Федя даже смутился, смотрит на сестру во все глаза.
– Убежать можно, – говорит Маша, – убежать далеко… Вот Тростянские летось бегали.
– Ну, и поймали их, Маша… А которые на дороге померли.
– А пойманных-то в острог посадили, распинали всячески, – говорит Федя.
– Натерпелись они и стыда и горя, дитятко, – я говорю; а Маша все свое: «Да чего все за барыню так стоят?»
– Она барыня, – толкуем ей, – ей права даны, у ней казна есть… так уж ведется.
– Вот что, – сказала девочка. – А за нас-то кто ж стоит?
Мы с Федей переглянулись: что это на нее нашло?
– Неразумная ты головка, дитятко, – говорю.
– Да кто ж за нас? – твердит.
– Сами мы за себя, да бог за нас, – отвечаю ей (стр. 29).
И с той поры у Маши только и речей, что про барыню. «И кто ей отдал нас? и как? и зачем? и когда? Барыня одна, – говорит, – а нас-то сколько! Пошли бы себе от нее, куда захотели: что она сделает?» Старушка тетка, разумеется, не могла удовлетворить Машу, и девочка должна была сама доходить до разрешения своих вопросов. Между тем скоро пришлось ей применить и на практике свой [радикальный] образ мыслей. Барыня вспомнила про Машу и велела старосте посылать ее на работу в барский сад. Маша уперлась: «Не пойду», – говорит, да и только. Тетке стало жалко девочку: сказала старосте, что больна Маша. За эту отговорку и ухватилась девчонка: как только господская работа, она больна. Уж барыня и к себе ее требовала и допрашивала: «Чем больна?» – «Все болит», – отвечает Маша. Барыня побранит, погрозит и прогонит ее. А на другой раз опять то же.

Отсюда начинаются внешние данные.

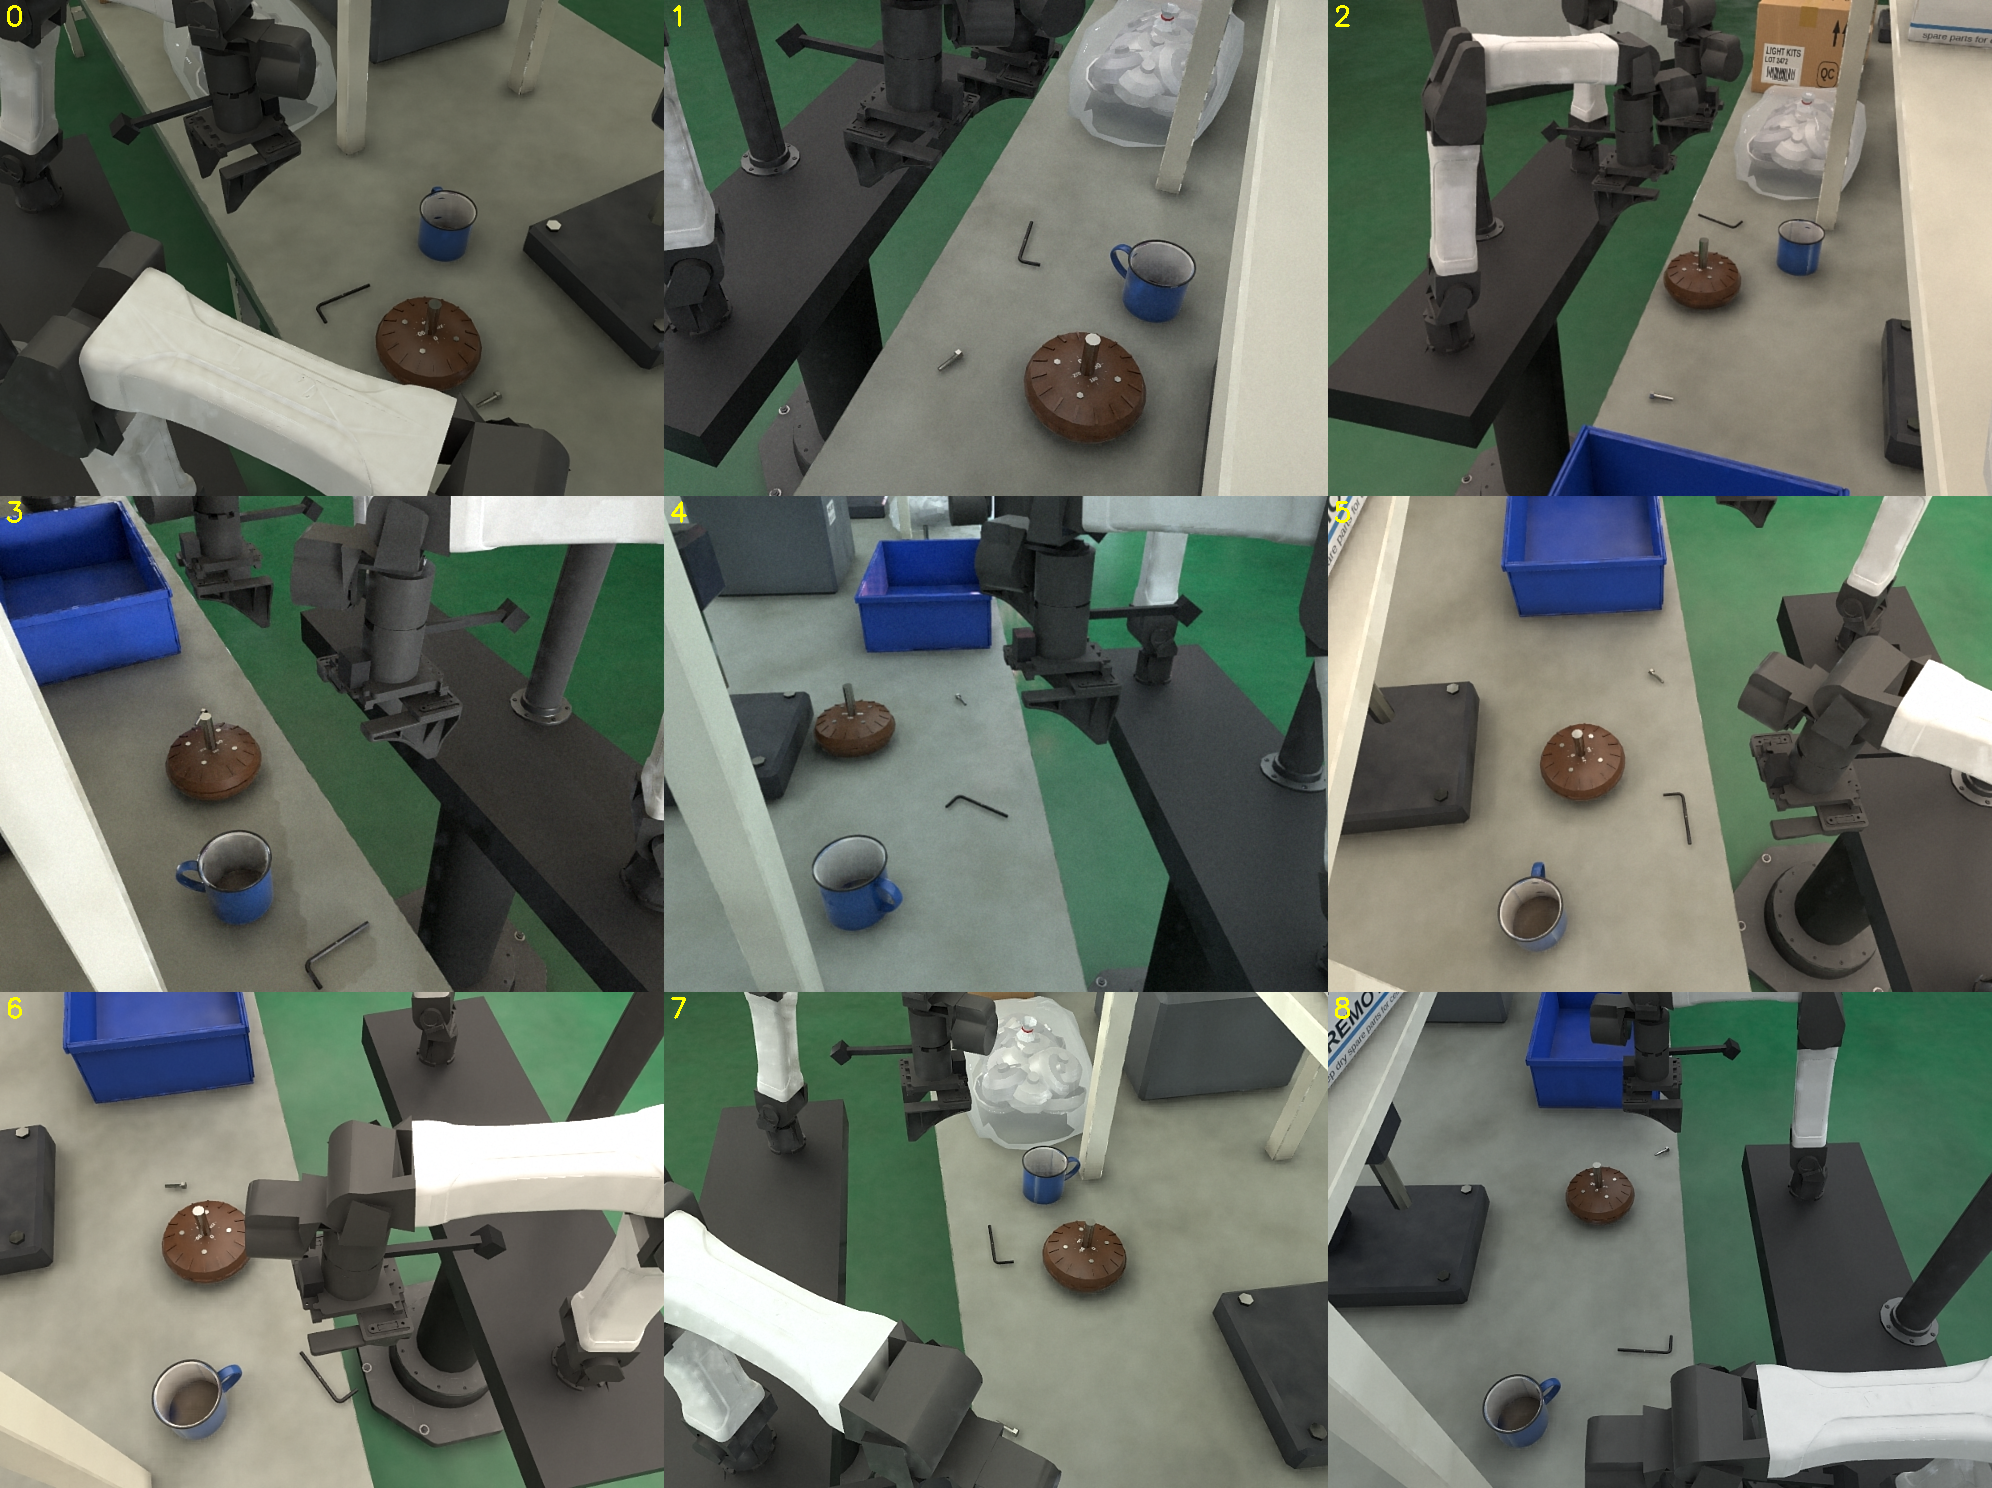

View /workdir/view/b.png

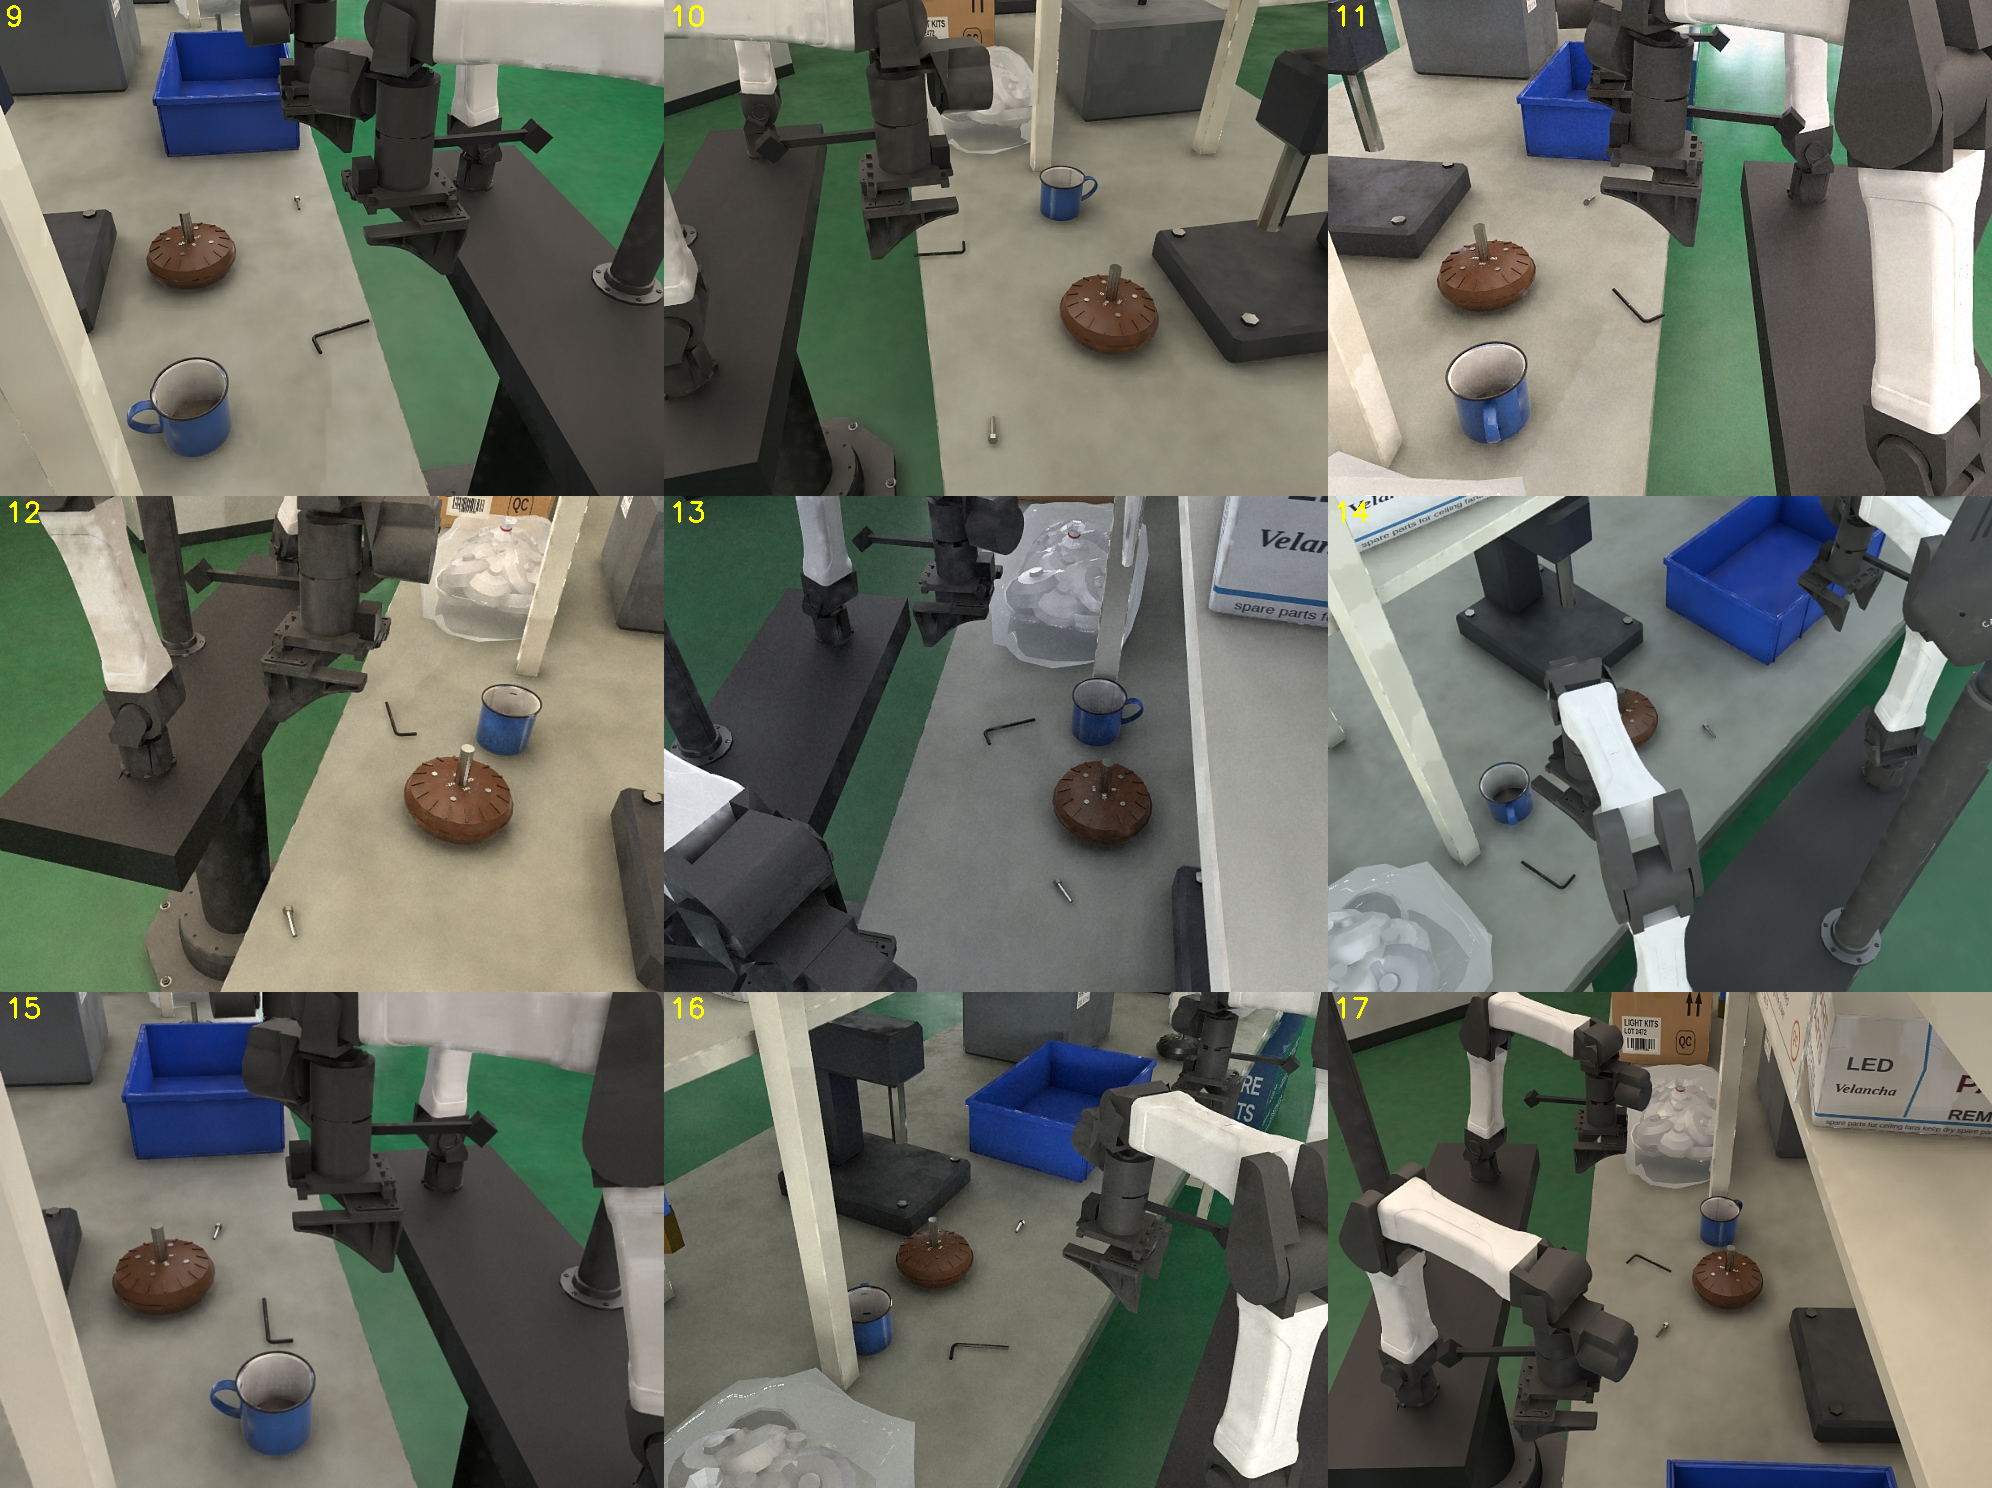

Сколько ни уговаривал Машу брат ее, сколько ни просила тетка, [на которую барыня тоже гневалась за племянницу,] – ничто не помогало. Маша не только не хотела работать, да еще при этом и держала себя так, как будто бы она была в полном праве, как будто бы то, что она делала, так и должно было делать ей. Она не хотела, например, попросить у барыни, чтоб освободила ее от работы. «Стоило только поклониться, попроситься, – рассуждает [простодушная] тетка, – барыня ее отпустила бы сама: да не такая была Маша наша. Она, бывало, и глаз-то на барыню не поднимет, и голос-то глухо звучит… А ведь известен нрав барский: ты обмани – да поклонись низко, ты злой человек – да почтителен будь, просися, молися: ваша, мол, власть казнить и миловать – простите! и все тебе простится; а чуть возмутился сердцем, слово горькое сорвалось, – будь ты и правдив и честен – милости над тобой не будет; ты грубиян! Барыня наша за добрую, за жалостливую слыла, а ведь как она Машу донимала! «Погодите, – бывало, на нас грозится, – я вас всех проучу!» Хоть она и не карала еще, да с такими посулками время невесело шло».